Thursday, March 19, 2009

Three Brilliant Performances by Natasha Richardson (1963-2009)

. . . and not one of them is presently available on U.S. DVD. Here's a box set I would happily purchase.

Patty Hearst (1988). Directed by Paul Schrader. Screenplay by Nicholas Kazan.

Richardson plays the title role. The film is seen entirely from her point of view (when she's locked in the closet, we're locked in the closet, knowing her captors only by their silhouettes and voices). A pawn caught between the Revolutionaries and the Establishment. Her Northern California accent, alone, is awesome. And who can forget her last line delivered from a jail cell? "Fuck them. Fuck them all."

The Handmaid's Tale (1990) - Directed by Volker Schlondorff. Screenplay by Harold Pinter.

Allegorical SF about a totalitarian American theocracy. Richardson plays a "handmaid" - essentially a breeder in a world where most women are sterile - hired out to a privileged couple (Faye Dunaway and Robert Duvall) to conceive their child.

The Comfort of Strangers (1991) - Directed by Paul Schrader. Screenplay by Pinter.

Richardson and Rupert Everett play a "good couple" vacationing in Venice (uh-oh) who are seduced by a "bad couple" (Christopher Walken and Helen Mirren). More fundamentally disturbing than you could imagine.

None of these unabashed art films were popular successes. Nor were they meant to be. Richardson eventually found her greatest acclaim on the stage.

5 comments:

Erich Kuersten said...

I think the Handmaid's Tale is out, at least in this country, under MGM's Avant Garde Cinema label.

C. Jerry Kutner said...

Erich - According to Amazon, Handmaids "has been discontinued by the manufacturer." There was a DVD of The Comfort of Strangers out for a while, but it wasn't letterboxed.

Richard Doyle said...

I have a very nice R2 DVD of "The Comfort of Strangers". Even if you don't have a region free player, if your computer has a DVD drive it will play any discs regardless of the region code.

Ms. Stephanie Locke said...

Dear Jerry,

I too, mourn the loss of Natasha Richardson. She was a luminous beauty with much still to create. I must confess that I stayed away from The Handmaiden's Tale. Having read some of the book (and finding myself too uncomfortable to continue) I had no interest in seeing the film. Perhaps I shall have to re-think my prior position.

As to The Comfort of Strangers, it sounds too yummy to be true. Helen Mirren and Christopher Walken in Venice seducing innocent couples? Oh, if only such things occurred in real life!

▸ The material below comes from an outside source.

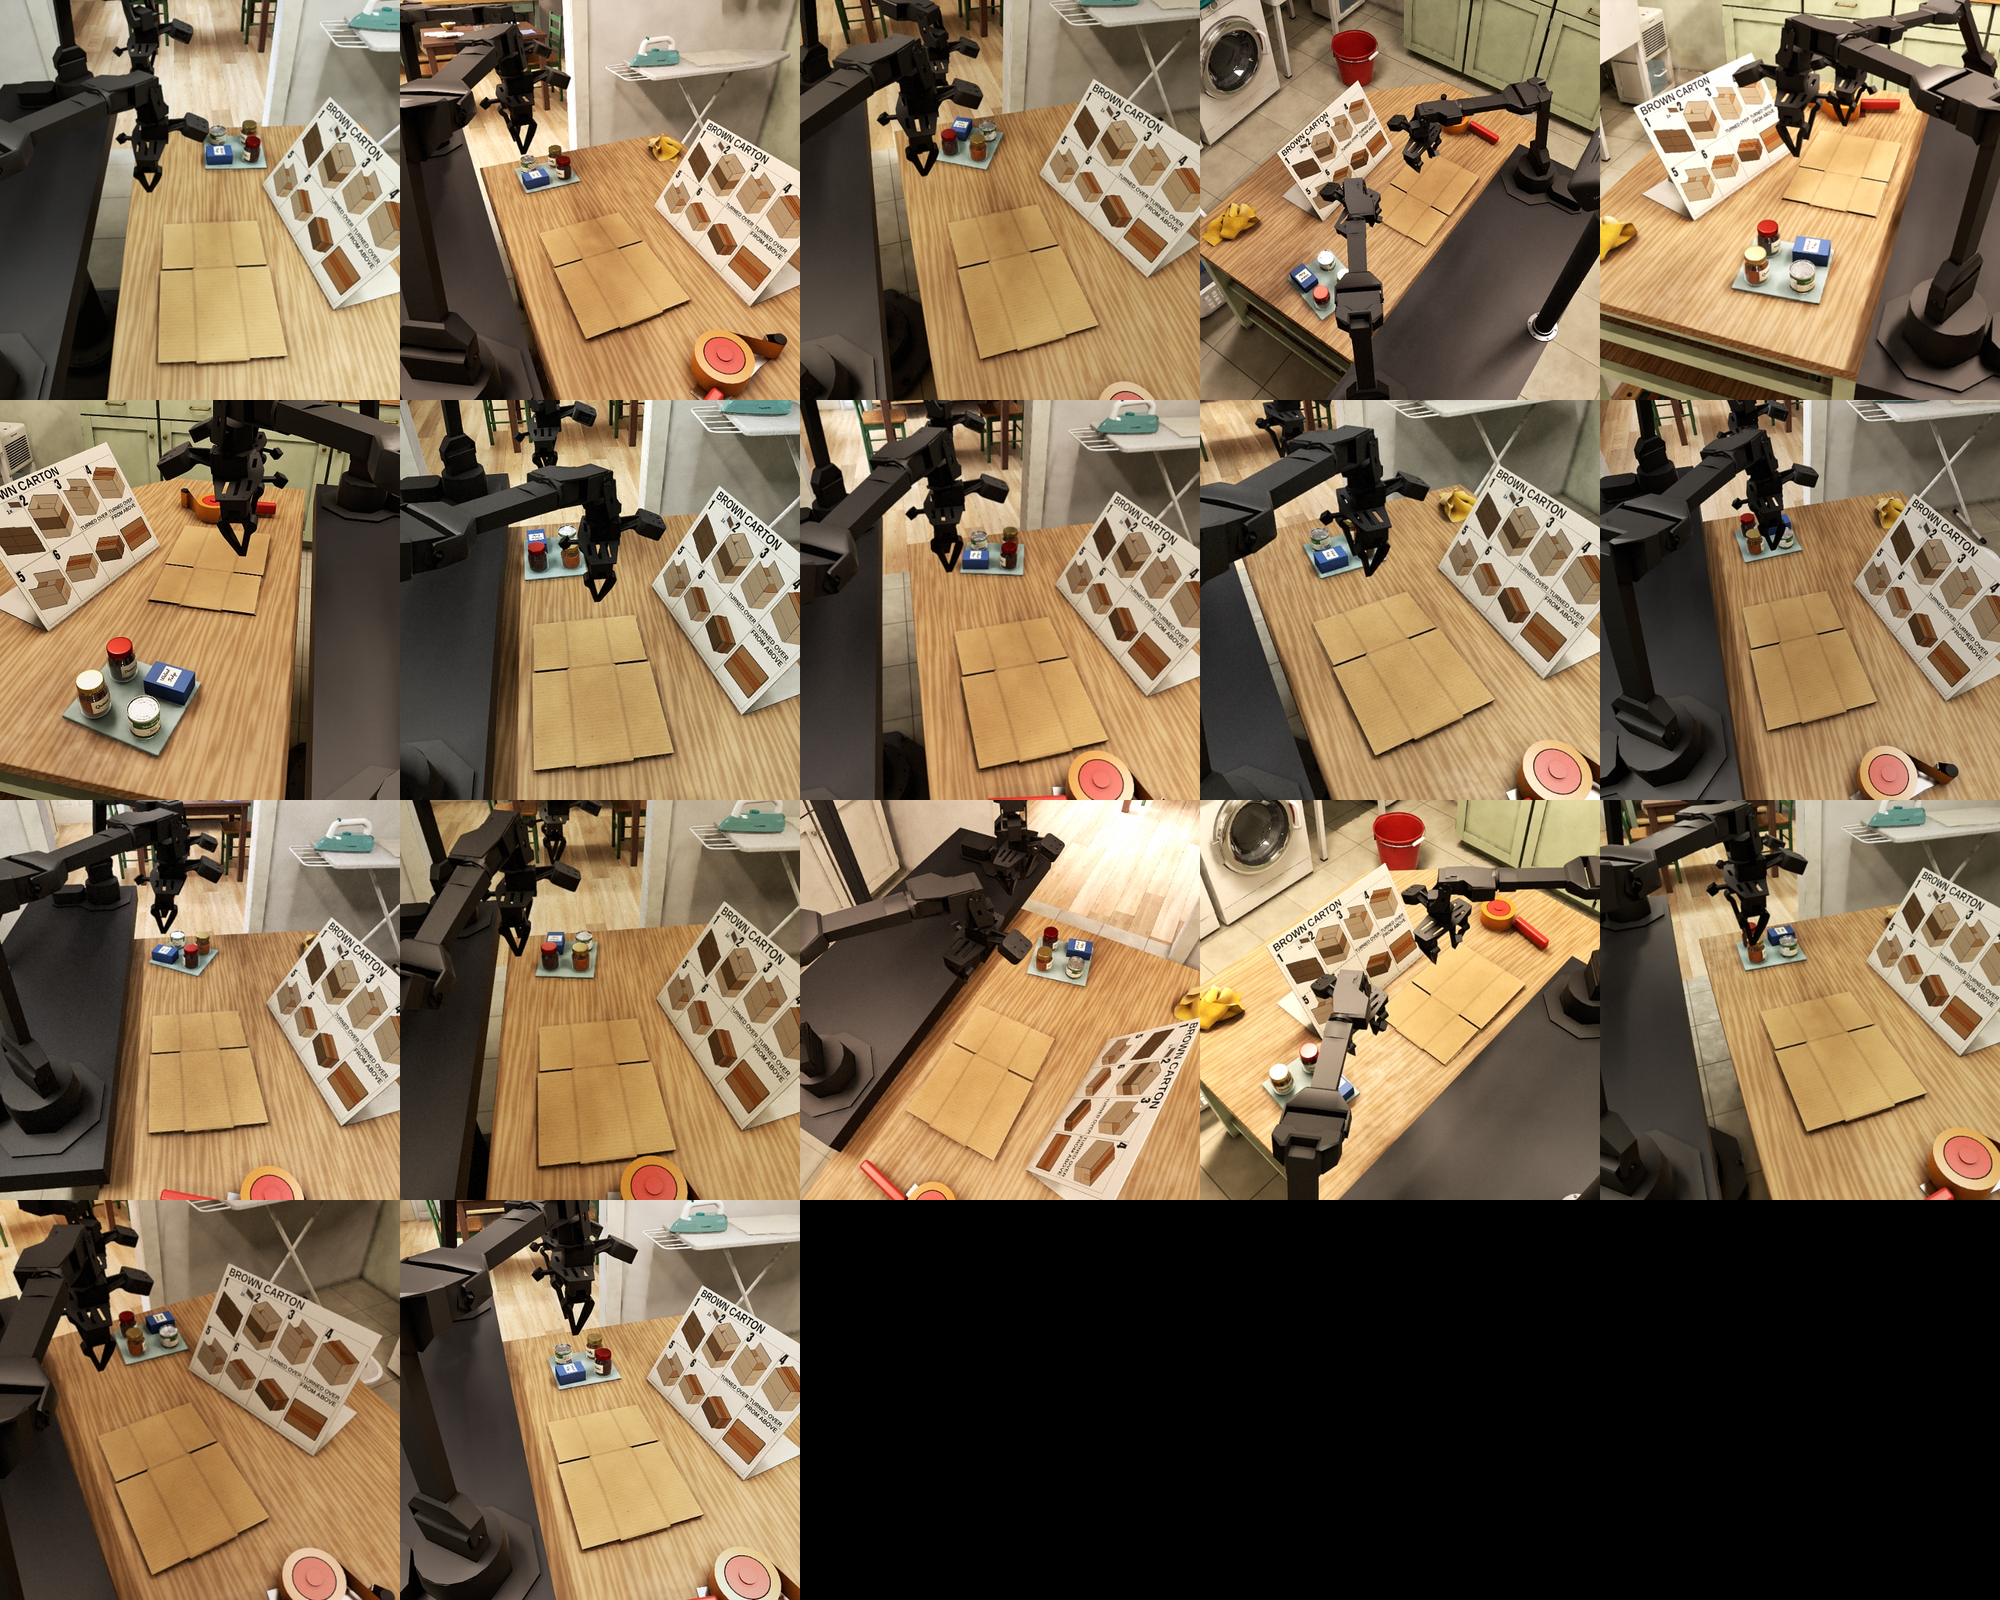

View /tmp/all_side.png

I gather it's not that enjoyable when watched,

Ms. Stephanie Locke

p.s. Jerry, write about Helen Mirren! She's SO very hot, I've been into her ever since her star turn with Malcom McDowell in Caligula.

C. Jerry Kutner said...

Dear Ms. Stephanie –

What’s interesting about these three Natasha Richardson films – part of what makes them a trilogy in my eyes – is that they all take the viewer out of his or her comfort zone.

Patty Hearst is the best of the three. What Richardson does with her voice in that film is just incredible.

The Handmaid’s Tale has a good script and a (mostly) terrific cast, but suffers from Schlondorff’s leaden direction. The film needed someone with a lighter, more sensual, more cinematic approach, someone more attuned to the nuances of Pinter’s dialogue. I’d still like to see it again if it were available.

The Comfort of Strangers is a horror film disguised as an art film. That’s what makes it so effectively disturbing – it sneaks up on you and rapes you in the dark. As we learned from Coraline, if something seems “too yummy to be true,” it probably is.